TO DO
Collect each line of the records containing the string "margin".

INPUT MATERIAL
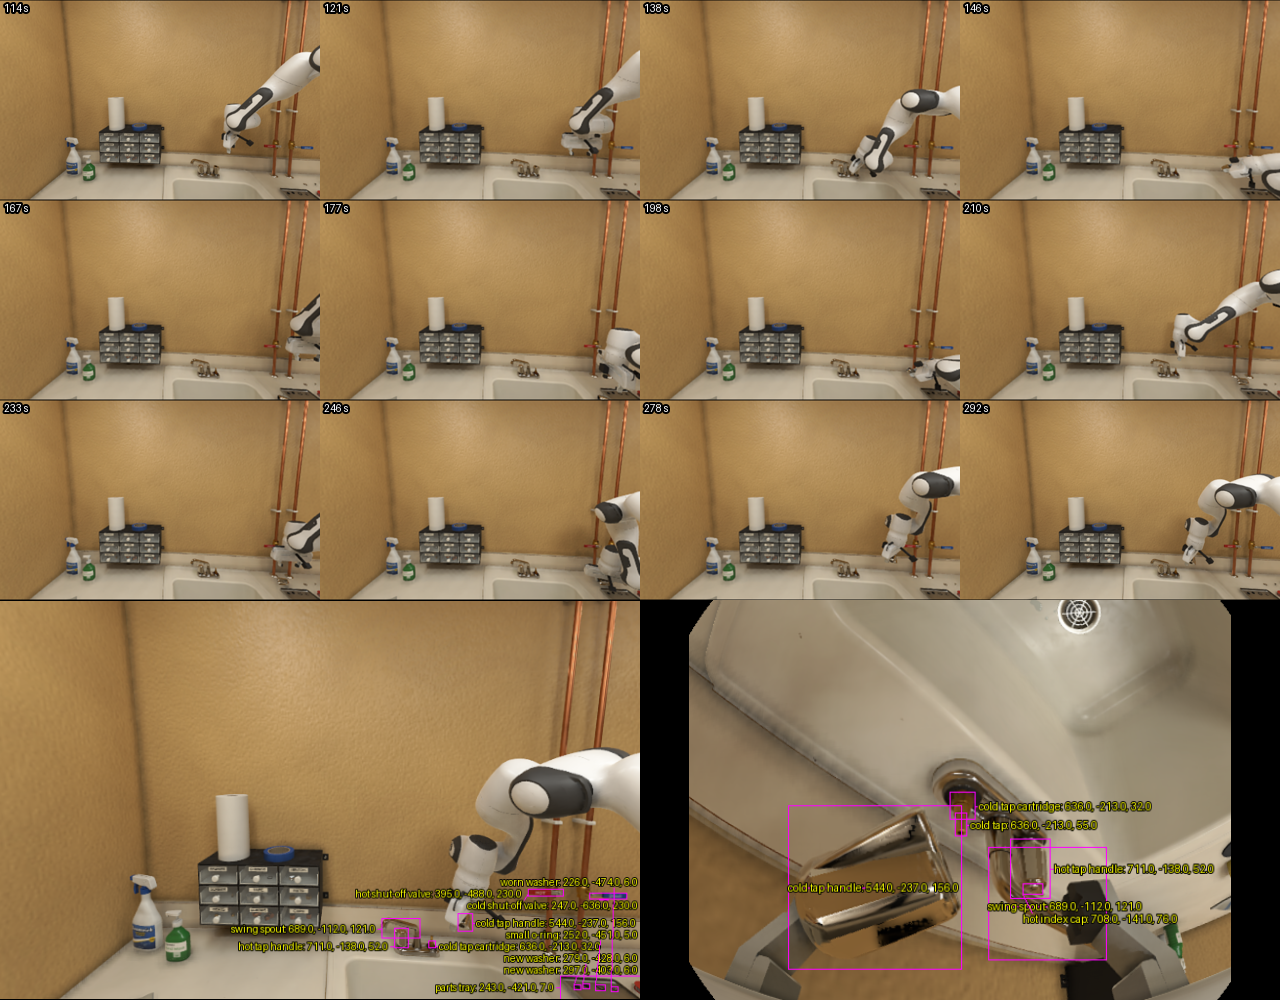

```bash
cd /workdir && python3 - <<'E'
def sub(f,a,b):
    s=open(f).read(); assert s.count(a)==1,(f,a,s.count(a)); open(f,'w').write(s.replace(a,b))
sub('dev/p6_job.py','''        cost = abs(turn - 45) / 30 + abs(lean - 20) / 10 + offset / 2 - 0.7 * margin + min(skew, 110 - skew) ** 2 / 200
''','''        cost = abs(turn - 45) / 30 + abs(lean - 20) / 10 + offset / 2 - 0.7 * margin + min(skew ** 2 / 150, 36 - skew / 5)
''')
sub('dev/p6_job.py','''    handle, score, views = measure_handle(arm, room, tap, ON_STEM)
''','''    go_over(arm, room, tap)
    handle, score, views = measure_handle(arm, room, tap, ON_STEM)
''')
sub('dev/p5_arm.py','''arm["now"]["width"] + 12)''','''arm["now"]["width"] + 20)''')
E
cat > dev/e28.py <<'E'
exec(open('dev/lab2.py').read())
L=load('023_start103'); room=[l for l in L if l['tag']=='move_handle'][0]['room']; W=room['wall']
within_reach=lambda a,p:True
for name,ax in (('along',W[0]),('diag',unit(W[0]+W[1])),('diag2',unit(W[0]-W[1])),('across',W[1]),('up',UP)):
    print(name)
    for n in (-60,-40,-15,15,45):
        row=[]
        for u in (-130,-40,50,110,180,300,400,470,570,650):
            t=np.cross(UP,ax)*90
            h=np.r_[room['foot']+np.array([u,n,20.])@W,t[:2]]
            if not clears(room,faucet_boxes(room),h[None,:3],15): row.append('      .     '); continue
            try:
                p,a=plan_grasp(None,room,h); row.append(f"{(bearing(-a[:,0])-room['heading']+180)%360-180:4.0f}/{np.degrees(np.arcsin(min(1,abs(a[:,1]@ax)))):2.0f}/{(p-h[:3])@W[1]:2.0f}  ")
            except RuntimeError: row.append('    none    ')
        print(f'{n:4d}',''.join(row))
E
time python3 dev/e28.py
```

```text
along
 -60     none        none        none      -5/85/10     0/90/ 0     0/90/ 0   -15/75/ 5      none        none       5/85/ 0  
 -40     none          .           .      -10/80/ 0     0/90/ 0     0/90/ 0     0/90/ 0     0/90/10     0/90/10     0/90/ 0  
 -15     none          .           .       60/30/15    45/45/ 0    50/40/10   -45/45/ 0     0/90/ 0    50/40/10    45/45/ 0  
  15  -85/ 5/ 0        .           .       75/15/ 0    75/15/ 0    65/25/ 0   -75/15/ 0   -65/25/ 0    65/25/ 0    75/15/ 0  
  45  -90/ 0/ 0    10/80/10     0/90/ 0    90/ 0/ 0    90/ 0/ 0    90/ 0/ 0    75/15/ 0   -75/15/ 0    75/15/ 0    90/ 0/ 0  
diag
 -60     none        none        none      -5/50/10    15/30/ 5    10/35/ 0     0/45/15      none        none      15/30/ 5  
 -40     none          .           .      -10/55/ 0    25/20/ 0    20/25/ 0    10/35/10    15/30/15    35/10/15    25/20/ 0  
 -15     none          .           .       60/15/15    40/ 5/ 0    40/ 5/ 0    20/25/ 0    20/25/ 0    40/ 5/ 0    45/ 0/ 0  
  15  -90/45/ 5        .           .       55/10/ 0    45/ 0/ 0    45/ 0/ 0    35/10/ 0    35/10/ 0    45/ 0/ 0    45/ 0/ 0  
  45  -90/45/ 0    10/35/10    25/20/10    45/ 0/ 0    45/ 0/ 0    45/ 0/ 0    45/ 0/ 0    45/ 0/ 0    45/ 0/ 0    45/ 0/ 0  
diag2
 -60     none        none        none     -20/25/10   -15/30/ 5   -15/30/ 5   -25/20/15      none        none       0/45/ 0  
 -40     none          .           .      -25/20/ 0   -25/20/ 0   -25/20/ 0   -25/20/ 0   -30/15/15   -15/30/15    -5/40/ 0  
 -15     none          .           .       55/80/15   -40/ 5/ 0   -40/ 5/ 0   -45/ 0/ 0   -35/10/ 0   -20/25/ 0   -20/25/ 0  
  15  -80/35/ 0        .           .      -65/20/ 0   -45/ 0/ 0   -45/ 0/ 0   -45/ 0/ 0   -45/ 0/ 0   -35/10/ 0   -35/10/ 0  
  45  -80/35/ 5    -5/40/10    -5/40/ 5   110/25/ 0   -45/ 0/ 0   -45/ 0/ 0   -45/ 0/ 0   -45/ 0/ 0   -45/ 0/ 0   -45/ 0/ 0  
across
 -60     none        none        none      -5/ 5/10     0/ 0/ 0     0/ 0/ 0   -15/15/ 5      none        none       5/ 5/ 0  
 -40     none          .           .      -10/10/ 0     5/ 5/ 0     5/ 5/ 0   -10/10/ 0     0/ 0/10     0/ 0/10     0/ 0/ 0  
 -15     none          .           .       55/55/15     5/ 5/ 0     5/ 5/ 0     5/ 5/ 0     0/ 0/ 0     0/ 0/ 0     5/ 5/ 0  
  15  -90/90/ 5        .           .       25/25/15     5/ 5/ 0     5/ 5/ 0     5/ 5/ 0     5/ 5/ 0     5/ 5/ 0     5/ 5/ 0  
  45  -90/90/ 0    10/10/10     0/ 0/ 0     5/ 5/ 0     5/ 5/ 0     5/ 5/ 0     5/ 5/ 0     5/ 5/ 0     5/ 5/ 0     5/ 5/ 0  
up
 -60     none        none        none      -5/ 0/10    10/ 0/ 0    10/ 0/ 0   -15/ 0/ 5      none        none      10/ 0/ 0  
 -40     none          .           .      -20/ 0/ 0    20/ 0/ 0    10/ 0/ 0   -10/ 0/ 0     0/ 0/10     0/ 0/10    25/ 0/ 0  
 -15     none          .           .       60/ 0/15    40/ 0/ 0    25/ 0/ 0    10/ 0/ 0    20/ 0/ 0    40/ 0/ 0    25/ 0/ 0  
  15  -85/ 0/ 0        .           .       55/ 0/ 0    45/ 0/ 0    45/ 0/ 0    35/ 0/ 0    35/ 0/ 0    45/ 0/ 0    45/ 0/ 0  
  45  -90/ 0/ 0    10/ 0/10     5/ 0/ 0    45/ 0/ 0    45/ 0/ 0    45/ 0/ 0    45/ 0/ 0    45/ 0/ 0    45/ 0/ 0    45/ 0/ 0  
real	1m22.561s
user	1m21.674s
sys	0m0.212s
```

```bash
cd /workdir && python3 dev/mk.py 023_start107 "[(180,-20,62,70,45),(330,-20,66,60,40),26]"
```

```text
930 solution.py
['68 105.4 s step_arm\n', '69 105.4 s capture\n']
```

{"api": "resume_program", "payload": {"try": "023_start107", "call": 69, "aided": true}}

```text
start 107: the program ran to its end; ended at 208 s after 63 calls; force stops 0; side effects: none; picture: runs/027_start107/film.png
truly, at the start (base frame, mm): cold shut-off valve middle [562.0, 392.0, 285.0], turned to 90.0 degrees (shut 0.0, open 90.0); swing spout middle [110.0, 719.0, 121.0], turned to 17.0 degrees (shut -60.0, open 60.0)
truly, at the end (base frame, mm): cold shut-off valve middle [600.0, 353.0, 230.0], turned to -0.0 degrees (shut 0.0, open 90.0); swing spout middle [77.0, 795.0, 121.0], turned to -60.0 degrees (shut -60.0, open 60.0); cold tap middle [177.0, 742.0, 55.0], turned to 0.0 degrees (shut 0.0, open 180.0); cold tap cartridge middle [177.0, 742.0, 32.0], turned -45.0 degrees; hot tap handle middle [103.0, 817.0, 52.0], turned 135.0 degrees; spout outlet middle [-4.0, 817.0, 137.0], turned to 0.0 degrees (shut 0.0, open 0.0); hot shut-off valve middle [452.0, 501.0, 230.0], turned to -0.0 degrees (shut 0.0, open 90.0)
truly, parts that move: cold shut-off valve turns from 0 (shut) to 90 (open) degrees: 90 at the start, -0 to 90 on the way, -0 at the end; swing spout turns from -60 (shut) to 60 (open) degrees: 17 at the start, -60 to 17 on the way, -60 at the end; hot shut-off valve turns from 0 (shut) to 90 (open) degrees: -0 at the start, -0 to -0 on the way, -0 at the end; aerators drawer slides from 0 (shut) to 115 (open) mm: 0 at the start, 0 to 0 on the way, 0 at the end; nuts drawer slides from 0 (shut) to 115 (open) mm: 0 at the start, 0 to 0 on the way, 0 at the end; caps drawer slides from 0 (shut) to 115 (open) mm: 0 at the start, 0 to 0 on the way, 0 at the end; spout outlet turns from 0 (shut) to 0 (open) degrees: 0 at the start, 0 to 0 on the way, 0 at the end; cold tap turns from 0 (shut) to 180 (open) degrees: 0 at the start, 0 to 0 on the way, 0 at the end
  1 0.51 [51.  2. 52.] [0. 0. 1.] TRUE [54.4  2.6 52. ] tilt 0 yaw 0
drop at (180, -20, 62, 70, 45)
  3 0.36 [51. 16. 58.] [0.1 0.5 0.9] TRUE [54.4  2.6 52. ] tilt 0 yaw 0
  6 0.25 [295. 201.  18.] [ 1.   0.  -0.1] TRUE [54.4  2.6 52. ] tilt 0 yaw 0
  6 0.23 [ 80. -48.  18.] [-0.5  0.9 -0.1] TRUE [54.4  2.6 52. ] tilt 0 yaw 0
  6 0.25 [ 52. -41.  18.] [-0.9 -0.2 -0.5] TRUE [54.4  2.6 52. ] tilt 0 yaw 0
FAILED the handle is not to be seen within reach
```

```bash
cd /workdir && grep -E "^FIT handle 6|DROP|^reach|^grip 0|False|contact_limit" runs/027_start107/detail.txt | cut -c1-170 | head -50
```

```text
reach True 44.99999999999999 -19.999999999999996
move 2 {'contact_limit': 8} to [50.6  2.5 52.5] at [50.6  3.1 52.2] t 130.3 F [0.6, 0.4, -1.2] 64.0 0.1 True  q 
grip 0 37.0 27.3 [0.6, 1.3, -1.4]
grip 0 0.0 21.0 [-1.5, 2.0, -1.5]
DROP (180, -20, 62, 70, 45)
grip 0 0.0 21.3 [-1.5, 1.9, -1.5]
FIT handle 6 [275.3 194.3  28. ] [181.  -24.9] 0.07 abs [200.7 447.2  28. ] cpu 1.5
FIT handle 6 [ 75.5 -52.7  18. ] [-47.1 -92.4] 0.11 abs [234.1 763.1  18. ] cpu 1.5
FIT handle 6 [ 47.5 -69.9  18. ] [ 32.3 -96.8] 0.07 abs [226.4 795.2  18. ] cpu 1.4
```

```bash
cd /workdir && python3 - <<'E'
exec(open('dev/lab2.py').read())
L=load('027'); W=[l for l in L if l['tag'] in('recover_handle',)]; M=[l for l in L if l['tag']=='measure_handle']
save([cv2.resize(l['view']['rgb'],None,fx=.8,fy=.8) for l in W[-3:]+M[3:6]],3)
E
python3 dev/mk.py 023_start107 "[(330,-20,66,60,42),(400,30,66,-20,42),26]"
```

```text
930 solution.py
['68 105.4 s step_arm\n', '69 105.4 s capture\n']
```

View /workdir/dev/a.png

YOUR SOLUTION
sub('dev/p6_job.py','''        cost = abs(turn - 45) / 30 + abs(lean - 20) / 10 + offset / 2 - 0.7 * margin + min(skew, 110 - skew) ** 2 / 200
''','''        cost = abs(turn - 45) / 30 + abs(lean - 20) / 10 + offset / 2 - 0.7 * margin + min(skew ** 2 / 150, 36 - skew / 5)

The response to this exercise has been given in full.